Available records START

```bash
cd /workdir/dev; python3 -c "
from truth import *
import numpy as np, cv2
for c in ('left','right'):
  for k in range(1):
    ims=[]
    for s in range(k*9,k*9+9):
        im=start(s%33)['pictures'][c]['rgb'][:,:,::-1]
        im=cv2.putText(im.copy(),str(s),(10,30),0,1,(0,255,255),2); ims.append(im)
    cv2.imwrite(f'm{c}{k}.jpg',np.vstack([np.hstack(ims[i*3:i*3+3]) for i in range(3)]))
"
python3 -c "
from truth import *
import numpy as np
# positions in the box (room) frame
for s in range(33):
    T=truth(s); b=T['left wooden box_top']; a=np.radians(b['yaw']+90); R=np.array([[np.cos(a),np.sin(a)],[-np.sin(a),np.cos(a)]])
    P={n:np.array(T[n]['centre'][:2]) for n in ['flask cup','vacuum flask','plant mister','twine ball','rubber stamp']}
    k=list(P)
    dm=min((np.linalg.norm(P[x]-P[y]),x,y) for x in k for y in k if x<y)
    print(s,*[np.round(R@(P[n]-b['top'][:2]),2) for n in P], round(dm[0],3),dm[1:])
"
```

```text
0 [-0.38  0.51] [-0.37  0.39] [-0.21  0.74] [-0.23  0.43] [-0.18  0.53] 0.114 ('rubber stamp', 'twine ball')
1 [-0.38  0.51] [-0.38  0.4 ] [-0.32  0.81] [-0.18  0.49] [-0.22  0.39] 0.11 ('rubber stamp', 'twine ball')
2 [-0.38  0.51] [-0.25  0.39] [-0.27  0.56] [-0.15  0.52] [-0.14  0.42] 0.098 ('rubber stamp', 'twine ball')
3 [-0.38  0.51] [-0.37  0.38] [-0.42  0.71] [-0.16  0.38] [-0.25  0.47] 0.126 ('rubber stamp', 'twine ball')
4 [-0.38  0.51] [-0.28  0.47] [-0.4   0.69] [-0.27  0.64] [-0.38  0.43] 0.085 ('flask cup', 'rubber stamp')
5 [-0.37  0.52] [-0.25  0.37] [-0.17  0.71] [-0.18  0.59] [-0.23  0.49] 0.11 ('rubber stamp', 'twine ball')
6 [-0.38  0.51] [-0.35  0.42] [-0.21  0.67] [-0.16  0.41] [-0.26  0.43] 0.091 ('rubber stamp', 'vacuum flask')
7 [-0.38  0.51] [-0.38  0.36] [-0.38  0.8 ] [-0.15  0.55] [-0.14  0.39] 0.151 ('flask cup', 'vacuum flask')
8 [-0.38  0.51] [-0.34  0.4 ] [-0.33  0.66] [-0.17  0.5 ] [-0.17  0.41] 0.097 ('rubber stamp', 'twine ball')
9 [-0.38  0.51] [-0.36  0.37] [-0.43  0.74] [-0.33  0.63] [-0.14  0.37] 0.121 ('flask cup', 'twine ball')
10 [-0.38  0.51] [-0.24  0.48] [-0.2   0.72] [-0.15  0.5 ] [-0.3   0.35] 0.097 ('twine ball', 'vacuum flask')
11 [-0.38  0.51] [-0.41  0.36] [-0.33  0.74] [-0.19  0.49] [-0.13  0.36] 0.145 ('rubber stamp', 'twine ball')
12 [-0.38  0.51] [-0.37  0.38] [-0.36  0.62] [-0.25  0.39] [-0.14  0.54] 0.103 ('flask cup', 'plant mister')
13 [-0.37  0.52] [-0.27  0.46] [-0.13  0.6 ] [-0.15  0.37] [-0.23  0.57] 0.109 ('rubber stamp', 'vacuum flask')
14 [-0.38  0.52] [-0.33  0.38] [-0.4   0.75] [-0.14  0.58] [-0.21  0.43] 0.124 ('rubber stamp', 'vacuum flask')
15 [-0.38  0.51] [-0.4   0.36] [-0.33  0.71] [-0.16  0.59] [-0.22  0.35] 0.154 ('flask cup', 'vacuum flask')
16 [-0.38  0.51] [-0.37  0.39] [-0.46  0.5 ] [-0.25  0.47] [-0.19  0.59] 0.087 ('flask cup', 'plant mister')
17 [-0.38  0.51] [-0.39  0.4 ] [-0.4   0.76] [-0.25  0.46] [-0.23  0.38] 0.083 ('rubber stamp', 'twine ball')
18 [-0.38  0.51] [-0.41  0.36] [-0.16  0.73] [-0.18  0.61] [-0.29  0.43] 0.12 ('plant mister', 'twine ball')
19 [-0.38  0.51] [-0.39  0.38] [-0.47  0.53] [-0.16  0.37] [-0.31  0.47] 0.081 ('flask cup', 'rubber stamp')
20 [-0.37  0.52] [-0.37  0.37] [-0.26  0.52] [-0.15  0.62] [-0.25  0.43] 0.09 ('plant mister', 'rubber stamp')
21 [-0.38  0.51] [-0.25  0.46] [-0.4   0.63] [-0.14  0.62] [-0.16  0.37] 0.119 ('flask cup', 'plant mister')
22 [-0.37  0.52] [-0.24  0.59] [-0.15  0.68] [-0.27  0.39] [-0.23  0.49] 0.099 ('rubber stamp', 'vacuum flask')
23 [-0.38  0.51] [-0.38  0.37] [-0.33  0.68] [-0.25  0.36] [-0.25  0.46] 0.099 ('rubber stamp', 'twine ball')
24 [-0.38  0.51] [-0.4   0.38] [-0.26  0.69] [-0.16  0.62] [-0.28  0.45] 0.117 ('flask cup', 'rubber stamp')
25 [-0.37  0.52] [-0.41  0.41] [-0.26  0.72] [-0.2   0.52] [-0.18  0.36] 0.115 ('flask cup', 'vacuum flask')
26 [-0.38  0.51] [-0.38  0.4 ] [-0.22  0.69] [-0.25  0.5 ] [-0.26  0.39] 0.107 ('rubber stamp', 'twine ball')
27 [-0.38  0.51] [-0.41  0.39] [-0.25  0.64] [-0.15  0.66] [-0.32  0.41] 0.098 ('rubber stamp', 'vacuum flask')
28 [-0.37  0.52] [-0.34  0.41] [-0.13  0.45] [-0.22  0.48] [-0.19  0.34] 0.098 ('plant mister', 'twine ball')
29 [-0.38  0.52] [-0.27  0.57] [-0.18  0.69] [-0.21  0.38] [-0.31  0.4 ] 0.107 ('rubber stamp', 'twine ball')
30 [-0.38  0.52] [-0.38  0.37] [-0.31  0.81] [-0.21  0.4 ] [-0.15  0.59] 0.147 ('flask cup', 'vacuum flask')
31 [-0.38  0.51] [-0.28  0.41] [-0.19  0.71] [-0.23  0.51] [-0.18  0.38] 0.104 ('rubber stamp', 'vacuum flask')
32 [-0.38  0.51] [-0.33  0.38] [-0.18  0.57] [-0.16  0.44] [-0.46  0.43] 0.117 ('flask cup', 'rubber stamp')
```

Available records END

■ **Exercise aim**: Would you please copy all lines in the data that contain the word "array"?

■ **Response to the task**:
    T=truth(s); b=T['left wooden box_top']; a=np.radians(b['yaw']+90); R=np.array([[np.cos(a),np.sin(a)],[-np.sin(a),np.cos(a)]])
    P={n:np.array(T[n]['centre'][:2]) for n in ['flask cup','vacuum flask','plant mister','twine ball','rubber stamp']}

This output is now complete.